Rising costs of living have redefined consumer behaviour across multiple markets in Kenya and East Africa, and manufacturing businesses are beginning to feel the heat. Tetra Pak, a leading packaging business, has seen this first-hand as its clients struggle to sustain demand while consumer purchasing power drops drastically in the face of inflation.
Tetra Pak East Africa managing director Jonathan Kinisu spoke to the Business Daily on how much inflation has impacted its packaging business and the opportunities for growth amid challenges.
How is inflation currently affecting consumption of packaged food and beverage products in Kenya?

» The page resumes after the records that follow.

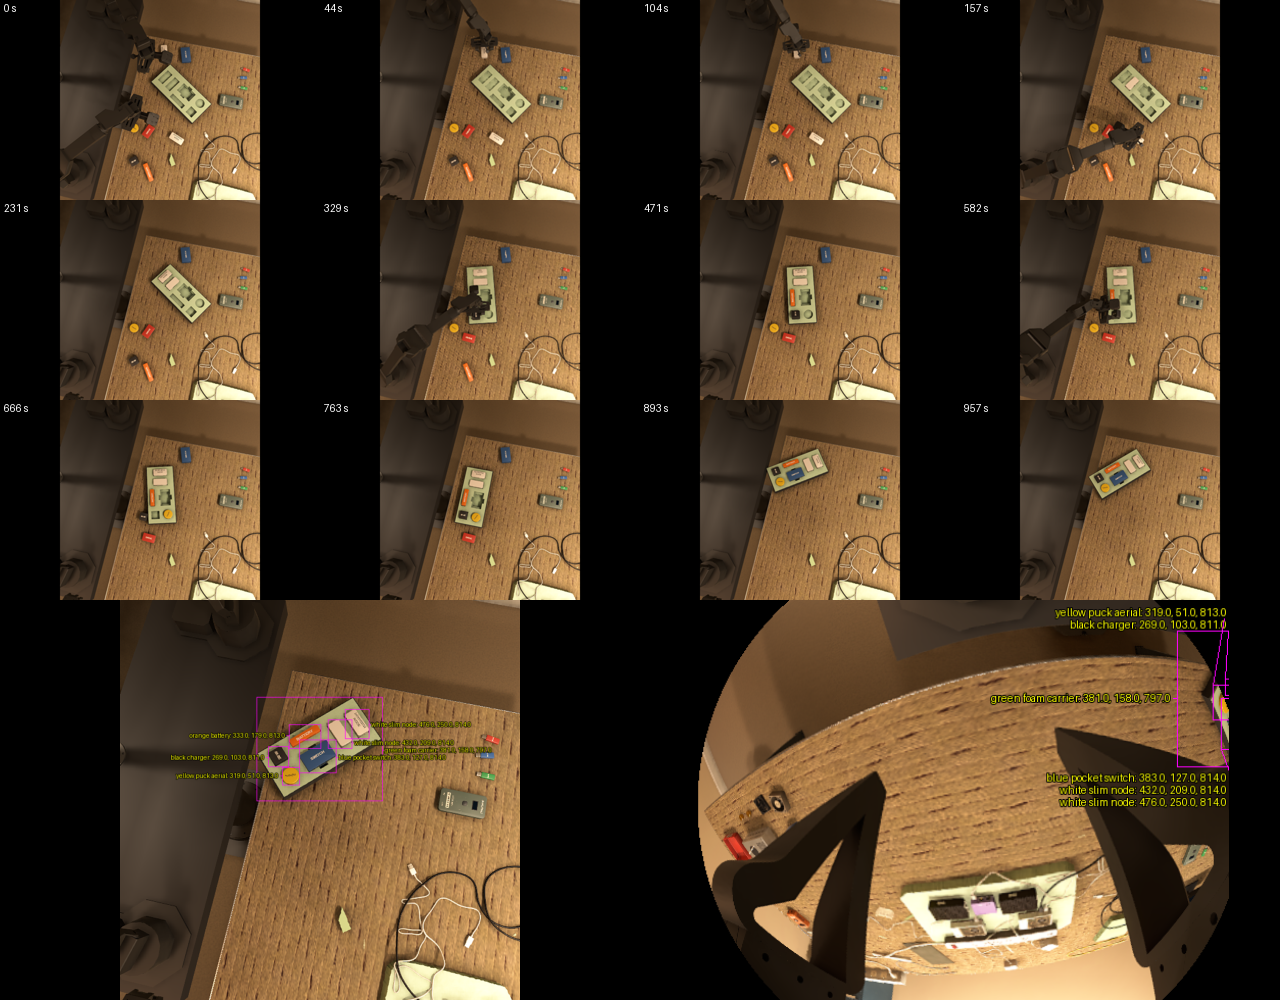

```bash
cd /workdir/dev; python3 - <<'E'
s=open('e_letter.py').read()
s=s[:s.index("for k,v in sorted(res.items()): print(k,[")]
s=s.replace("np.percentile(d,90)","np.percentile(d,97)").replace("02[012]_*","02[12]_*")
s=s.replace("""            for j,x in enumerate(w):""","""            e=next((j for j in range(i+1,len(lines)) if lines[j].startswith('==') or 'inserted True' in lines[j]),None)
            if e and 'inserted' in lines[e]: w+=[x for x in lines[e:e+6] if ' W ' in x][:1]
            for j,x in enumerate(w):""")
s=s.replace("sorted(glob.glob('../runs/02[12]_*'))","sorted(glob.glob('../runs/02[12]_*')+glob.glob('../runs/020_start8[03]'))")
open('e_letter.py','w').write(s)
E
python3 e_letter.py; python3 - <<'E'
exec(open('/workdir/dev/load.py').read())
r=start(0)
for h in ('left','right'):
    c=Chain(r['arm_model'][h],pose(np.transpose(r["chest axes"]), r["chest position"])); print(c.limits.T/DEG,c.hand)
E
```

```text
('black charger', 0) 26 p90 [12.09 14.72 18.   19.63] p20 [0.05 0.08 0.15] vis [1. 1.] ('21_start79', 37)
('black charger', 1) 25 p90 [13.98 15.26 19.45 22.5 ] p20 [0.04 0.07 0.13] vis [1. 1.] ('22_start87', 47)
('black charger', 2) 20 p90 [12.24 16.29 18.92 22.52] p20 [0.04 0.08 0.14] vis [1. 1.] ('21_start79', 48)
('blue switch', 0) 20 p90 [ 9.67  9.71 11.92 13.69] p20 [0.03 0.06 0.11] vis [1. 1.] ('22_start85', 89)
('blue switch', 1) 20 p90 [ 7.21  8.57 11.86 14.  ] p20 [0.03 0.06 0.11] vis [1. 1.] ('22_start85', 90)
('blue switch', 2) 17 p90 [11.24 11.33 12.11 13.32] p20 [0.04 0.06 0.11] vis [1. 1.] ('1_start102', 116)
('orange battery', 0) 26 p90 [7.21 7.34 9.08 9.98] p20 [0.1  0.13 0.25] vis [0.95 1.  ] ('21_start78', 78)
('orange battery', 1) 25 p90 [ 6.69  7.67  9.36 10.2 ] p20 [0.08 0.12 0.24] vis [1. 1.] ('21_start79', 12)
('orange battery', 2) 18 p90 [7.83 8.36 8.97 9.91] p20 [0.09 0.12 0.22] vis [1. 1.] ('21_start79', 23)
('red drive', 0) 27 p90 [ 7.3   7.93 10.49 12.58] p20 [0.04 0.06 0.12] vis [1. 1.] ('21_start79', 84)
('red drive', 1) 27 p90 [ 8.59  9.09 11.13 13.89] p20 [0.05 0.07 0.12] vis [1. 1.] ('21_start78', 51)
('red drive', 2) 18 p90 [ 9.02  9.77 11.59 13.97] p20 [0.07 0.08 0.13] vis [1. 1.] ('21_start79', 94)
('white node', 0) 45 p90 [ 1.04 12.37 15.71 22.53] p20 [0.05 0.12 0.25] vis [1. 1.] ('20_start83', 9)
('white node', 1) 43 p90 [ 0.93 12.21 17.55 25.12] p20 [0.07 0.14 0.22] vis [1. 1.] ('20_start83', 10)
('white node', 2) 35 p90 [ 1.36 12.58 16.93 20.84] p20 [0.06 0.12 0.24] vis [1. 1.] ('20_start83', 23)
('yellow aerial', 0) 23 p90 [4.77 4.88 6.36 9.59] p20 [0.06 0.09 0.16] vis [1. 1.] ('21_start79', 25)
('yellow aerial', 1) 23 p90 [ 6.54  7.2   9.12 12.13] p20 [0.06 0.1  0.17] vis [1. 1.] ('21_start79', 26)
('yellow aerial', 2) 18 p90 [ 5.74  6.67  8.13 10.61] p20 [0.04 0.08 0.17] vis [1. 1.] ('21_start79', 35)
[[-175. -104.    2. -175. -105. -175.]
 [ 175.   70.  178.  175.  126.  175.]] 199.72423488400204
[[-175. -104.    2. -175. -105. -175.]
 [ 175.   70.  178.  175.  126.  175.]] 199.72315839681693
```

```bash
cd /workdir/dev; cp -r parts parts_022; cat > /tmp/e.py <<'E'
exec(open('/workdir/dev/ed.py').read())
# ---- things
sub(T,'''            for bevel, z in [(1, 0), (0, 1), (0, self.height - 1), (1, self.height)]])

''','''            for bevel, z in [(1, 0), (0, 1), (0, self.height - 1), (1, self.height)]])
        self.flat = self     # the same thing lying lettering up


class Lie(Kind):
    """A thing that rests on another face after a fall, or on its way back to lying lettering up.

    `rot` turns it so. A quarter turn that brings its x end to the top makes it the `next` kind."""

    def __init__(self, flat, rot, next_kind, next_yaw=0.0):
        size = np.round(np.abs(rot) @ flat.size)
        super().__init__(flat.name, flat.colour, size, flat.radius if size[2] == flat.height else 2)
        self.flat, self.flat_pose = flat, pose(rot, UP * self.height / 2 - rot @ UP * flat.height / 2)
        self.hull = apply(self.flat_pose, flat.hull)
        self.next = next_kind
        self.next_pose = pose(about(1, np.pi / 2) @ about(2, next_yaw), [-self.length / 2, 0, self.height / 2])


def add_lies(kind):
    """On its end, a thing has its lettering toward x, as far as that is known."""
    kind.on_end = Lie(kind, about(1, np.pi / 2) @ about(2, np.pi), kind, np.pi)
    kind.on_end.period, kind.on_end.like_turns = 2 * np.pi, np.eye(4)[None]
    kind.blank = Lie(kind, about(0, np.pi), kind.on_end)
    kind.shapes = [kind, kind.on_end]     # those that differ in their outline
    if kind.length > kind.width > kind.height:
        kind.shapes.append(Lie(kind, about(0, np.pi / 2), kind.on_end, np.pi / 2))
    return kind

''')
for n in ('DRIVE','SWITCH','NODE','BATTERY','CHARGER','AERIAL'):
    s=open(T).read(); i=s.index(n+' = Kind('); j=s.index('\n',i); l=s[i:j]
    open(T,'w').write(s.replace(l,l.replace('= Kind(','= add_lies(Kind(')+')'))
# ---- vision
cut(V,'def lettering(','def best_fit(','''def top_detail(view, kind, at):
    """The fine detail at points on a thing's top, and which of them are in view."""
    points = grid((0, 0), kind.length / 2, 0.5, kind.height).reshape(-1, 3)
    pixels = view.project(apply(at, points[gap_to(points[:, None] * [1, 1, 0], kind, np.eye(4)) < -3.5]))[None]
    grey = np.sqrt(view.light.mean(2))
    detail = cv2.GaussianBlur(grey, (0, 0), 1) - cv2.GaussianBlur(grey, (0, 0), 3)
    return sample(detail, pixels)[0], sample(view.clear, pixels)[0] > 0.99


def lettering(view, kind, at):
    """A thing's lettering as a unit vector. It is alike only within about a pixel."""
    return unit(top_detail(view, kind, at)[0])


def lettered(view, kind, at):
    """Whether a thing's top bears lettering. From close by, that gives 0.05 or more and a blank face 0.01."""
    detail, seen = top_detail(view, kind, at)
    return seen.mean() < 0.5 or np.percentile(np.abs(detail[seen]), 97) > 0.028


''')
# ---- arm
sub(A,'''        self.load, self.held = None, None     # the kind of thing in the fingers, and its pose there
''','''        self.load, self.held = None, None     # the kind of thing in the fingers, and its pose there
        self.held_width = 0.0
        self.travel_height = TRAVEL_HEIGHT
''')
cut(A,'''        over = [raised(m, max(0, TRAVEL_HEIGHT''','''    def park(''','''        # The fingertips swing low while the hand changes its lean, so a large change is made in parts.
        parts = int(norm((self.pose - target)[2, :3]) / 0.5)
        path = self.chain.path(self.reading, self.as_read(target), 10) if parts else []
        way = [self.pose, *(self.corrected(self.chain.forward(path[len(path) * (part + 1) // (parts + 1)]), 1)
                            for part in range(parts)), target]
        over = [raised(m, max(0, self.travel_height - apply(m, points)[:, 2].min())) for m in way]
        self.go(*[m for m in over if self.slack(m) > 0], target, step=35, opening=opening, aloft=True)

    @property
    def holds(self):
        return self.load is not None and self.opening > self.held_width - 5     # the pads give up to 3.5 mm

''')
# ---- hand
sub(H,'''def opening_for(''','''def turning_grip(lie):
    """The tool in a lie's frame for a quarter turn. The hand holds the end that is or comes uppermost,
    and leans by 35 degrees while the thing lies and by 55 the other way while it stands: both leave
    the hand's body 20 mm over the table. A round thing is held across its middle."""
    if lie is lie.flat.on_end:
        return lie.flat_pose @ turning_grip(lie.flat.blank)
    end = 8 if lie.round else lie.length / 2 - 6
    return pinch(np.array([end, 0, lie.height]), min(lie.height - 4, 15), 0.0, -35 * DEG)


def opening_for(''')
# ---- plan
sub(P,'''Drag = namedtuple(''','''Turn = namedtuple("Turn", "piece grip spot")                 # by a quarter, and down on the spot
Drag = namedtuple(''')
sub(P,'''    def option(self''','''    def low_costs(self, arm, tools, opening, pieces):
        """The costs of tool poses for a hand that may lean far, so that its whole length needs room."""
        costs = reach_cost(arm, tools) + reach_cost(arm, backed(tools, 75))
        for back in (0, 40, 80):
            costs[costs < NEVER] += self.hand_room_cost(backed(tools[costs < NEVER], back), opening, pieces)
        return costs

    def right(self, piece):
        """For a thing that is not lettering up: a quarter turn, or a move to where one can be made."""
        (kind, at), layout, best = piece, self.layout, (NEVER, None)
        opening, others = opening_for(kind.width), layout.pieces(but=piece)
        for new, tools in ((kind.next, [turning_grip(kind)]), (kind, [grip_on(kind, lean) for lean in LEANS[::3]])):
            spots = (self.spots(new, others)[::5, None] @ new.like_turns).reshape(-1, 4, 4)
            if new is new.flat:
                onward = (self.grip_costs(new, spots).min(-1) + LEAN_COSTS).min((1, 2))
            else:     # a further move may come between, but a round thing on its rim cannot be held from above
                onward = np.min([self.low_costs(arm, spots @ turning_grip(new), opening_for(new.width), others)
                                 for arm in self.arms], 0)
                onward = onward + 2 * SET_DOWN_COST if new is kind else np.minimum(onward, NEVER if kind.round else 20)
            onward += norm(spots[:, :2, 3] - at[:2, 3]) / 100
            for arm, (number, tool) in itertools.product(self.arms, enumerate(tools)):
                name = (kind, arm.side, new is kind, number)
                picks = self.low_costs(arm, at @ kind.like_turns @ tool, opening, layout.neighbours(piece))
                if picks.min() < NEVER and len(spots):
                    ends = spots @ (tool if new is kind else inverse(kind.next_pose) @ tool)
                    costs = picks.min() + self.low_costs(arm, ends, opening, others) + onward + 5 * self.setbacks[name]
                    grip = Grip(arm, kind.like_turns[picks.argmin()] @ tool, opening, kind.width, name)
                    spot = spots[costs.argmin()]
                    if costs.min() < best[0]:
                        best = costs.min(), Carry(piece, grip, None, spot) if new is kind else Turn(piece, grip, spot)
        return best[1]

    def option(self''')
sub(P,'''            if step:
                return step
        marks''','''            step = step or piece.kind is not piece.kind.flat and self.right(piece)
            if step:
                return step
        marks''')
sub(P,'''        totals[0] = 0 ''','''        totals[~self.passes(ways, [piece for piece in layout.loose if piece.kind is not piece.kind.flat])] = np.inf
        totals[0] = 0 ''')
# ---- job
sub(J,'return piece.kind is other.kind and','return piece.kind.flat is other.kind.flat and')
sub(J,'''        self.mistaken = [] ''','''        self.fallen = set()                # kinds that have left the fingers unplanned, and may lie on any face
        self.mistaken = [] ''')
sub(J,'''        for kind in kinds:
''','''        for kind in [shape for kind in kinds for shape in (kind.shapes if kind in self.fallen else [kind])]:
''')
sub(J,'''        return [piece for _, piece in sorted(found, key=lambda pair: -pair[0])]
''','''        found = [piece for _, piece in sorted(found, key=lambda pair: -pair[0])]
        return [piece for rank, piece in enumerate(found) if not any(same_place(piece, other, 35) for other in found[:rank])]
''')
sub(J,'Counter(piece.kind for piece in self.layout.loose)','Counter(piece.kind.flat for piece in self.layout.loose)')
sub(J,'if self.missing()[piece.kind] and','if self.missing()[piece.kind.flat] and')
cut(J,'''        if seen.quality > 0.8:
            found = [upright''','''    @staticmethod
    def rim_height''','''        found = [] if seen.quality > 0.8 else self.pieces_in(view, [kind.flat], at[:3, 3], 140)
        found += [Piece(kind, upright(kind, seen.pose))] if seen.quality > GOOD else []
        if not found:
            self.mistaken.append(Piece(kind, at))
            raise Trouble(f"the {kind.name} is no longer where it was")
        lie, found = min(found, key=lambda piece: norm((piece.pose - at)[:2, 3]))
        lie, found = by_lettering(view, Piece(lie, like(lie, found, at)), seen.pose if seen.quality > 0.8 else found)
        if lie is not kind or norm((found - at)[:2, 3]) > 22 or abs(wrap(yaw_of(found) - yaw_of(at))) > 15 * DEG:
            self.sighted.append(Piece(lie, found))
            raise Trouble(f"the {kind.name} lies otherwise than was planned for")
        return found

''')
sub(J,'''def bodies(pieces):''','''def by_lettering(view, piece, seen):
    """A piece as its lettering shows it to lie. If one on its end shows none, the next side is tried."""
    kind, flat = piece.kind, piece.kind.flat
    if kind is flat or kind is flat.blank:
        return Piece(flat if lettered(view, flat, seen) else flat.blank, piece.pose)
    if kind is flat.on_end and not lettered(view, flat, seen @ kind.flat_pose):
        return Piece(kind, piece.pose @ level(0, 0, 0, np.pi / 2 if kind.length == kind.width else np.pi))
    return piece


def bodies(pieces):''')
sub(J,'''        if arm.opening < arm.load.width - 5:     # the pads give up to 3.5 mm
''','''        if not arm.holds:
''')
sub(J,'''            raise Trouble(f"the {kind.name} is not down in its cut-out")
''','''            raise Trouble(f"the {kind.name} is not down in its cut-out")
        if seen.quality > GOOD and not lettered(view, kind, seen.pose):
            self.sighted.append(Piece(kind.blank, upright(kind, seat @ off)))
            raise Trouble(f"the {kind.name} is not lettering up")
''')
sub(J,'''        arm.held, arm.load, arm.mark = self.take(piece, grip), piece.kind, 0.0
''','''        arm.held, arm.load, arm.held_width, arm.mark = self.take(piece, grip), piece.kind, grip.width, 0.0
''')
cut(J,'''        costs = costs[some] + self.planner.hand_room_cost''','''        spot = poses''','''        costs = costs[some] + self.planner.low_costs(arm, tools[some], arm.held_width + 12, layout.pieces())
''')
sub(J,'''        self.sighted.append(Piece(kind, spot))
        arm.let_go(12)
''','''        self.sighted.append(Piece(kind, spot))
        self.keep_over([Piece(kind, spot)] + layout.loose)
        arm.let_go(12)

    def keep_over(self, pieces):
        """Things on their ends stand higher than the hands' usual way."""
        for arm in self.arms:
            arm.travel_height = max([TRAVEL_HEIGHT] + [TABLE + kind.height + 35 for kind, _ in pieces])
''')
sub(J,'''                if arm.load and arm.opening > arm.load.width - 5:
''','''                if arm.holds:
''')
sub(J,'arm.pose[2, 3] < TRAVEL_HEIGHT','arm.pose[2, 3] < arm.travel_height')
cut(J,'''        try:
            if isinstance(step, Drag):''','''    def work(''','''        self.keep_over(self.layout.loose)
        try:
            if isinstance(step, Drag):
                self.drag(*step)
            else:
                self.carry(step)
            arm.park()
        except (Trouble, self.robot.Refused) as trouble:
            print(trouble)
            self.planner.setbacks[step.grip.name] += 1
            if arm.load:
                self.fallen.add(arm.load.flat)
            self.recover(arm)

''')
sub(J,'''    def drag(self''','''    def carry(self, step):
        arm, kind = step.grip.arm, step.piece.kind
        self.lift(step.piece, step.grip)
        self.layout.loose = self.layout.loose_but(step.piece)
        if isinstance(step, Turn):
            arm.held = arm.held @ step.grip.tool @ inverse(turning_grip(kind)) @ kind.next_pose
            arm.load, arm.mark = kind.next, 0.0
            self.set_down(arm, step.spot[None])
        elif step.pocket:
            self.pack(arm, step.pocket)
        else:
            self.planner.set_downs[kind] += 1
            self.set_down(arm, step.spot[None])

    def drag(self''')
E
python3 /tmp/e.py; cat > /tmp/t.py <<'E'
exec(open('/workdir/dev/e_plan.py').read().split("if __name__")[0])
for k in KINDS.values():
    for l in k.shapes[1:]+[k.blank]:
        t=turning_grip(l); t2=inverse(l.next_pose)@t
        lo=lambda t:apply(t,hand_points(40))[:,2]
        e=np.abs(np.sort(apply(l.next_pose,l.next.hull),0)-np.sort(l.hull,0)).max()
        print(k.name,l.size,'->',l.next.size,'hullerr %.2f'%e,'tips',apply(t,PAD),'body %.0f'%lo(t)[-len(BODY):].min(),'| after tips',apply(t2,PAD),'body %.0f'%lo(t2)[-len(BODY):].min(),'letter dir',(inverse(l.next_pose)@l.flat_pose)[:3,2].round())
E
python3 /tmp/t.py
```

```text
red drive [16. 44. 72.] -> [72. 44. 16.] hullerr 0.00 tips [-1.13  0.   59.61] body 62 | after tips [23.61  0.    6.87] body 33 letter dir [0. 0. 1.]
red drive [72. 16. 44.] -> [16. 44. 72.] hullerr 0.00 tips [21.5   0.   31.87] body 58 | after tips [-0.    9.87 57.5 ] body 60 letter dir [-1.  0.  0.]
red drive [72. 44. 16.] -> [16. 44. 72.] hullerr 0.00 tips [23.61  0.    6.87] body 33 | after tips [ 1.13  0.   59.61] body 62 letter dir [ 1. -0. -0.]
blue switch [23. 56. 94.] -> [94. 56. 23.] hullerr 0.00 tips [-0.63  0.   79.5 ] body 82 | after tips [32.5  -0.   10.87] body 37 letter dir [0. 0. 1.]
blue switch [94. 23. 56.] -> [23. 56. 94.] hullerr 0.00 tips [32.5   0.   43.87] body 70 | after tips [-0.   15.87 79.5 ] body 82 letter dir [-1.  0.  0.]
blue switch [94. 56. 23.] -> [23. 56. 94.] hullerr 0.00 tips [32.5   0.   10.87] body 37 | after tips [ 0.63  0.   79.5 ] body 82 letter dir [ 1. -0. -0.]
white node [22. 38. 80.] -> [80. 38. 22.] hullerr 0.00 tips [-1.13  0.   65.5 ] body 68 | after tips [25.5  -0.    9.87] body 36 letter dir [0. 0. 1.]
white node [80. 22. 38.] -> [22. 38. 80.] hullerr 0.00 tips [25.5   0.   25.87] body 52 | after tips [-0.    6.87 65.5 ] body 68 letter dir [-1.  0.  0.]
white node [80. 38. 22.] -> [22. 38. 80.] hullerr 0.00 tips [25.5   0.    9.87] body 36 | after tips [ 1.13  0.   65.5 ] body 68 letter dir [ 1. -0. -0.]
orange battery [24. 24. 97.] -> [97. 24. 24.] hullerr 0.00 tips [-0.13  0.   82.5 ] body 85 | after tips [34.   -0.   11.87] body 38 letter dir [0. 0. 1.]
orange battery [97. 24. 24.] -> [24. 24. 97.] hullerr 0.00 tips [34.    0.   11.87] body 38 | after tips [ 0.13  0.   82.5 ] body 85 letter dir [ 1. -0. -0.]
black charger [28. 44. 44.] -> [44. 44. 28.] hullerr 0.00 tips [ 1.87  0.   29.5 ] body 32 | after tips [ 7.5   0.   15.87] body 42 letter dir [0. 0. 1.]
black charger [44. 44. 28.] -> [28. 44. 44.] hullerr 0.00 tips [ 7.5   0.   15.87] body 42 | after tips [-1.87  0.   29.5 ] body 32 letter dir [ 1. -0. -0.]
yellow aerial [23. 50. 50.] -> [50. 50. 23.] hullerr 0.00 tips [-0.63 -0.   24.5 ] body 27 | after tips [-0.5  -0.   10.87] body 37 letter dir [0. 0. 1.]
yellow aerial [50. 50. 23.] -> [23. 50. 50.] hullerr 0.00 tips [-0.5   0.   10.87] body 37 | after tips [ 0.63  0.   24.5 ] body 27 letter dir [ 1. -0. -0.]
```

Consumers are becoming significantly more price-sensitive. If you go to the supermarket today, a packet of juice that was previously cheaper is now substantially more expensive. The first reaction for many households is to adjust consumption.
If you used to buy two packets, you probably move to one. In some cases, consumers shift to cheaper alternatives, and in more extreme cases, they stop buying the product altogether. That is already happening in the market.
That creates pressure on manufacturers to keep products affordable while still maintaining convenience and quality. At the same time, urbanisation means packaged food and dairy products remain important because consumers no longer produce many of these things themselves.
Has that meant les business for Tetra Pak?
Fortunately no. At Tetra Pak, over 70 percent of our business comes from milk processors. As you know, milk in Kenya is not excisable and not VAT-able. Consumption of milk also tends to be rather inelastic because you know, we have a tea drinking culture as a country.
So we continue to support our customers through equipment and packaging to be able to keep their products in the market. But the question is, at what cost?
Over time, consumers will begin to look for cheaper alternatives and that’s a challenge our manufacturers will have to deal with. So, we will also have to start thinking about how to make our products available to customers at more affordable rates.
Beyond inflation, what other pressures are affecting this market?
There are multiple pressures. Taxes and changes in the cost structure of products have an impact, as does the broader cost of living. When prices rise over time, consumers adjust their behaviour gradually but consistently. We are seeing this reflected in supermarket purchasing patterns, where households are increasingly rationalising what they buy.
Let me take you back briefly. The company often references the old ‘Maziwa ya Nyayo’ school feeding programme. Does that history still matter in today’s context?
That programme was extremely impactful, not just for us as a company but for the country. If you look at what the school feeding programme achieved in the 1970s and 1980s, the effects are still visible today.
First, it improved school attendance and educational performance. I firmly believe many of the captains of industry we see today were beneficiaries of that programme.
Second, look at what it did for dairy consumption. Kenya today has among the highest per capita dairy consumption levels on the continent. We are at roughly 120 litres per person per year, and that culture was accelerated by the school feeding programme, alongside the tea-drinking culture left by the British.
Third, it strengthened the dairy industry itself. It supported the cooperative movement and created stable demand for milk.
Those children who consumed milk then are now adult consumers of dairy products. For us, participation in a programme of that scale remains one of the most impactful things in the company’s history.
Is Tetra Pak currently involved in any efforts linked to school feeding programmes?
We have definitely expressed interest in supporting school feeding initiatives again. Globally, school feeding programmes are something we participate in extensively. In 2025 alone, around the world, roughly 68 million children received portions of school feeding in Tetra Pak packaging.
Locally, however, the context is different because the programme is now decentralised. We no longer have one national school feeding platform. Different counties are running their own independent programmes.
We have seen programmes in places like Makueni, Kiambu and Uasin Gishu. We have also had discussions with other counties and stakeholders.
But the efforts are fragmented. It would be far more effective if there was a coordinated national framework.
The company has also recently backed use of recyclable carton in affordable housing, how viable is that?
Yes, you can build low-cost housing structures using ecoboards developed from recycled beverage cartons. The products are waterproof, termite-resistant and fire-resistant.
In more advanced markets such as South Africa, recycled cartons are already being used to produce roofing sheets similar to mabati. The polymer and aluminium components can also be separated and turned into plastic products such as crates and chairs.
The materials are already available commercially. If somebody wanted to build a small house using ecoboards, it is possible. The challenge at the moment is scale. We need more waste collection so that enough ecoboards can be produced consistently.
Tetra Pak’s recycling rate in Kenya is still relatively low, around 10 percent. Why is that?
Recycling is a journey. No market recycles 100 percent of post-consumer waste.
The biggest issue is the economics of waste. Waste pickers need incentives. If collecting plastic earns more money than collecting carton waste, naturally they will prioritise plastic.
There are also costs involved in transportation, aggregation and cleaning. Recyclers do not want dirty waste.